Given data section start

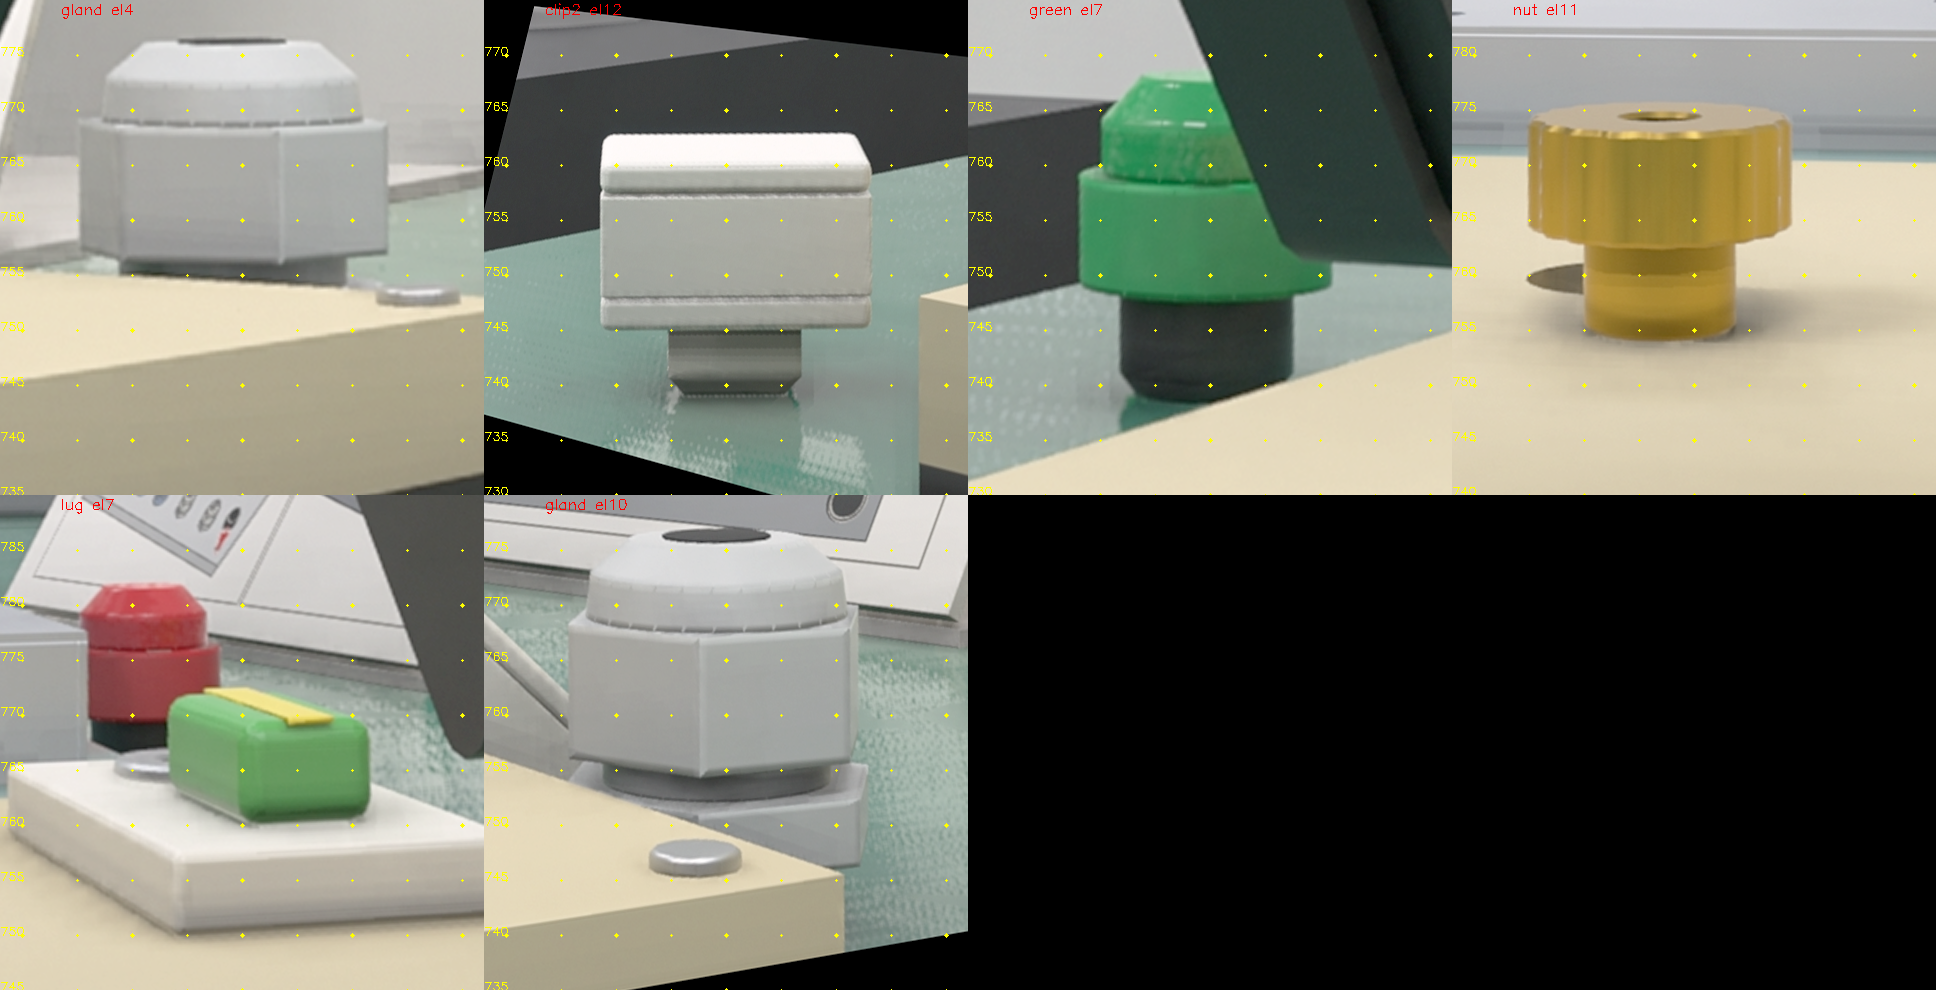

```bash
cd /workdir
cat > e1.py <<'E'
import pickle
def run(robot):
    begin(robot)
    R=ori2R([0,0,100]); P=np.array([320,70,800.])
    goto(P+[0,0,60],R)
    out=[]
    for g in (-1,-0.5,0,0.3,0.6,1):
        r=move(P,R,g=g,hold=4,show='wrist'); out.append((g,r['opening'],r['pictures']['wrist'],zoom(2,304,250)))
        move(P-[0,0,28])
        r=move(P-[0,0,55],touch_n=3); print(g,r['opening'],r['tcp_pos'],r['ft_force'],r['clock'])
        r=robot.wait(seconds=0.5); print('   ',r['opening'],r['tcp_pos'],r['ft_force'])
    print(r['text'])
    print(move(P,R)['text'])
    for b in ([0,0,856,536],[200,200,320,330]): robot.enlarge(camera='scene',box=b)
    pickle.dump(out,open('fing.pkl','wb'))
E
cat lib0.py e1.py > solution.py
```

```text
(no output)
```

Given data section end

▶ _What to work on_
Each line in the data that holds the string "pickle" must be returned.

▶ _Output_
import pickle
    pickle.dump(out,open('fing.pkl','wb'))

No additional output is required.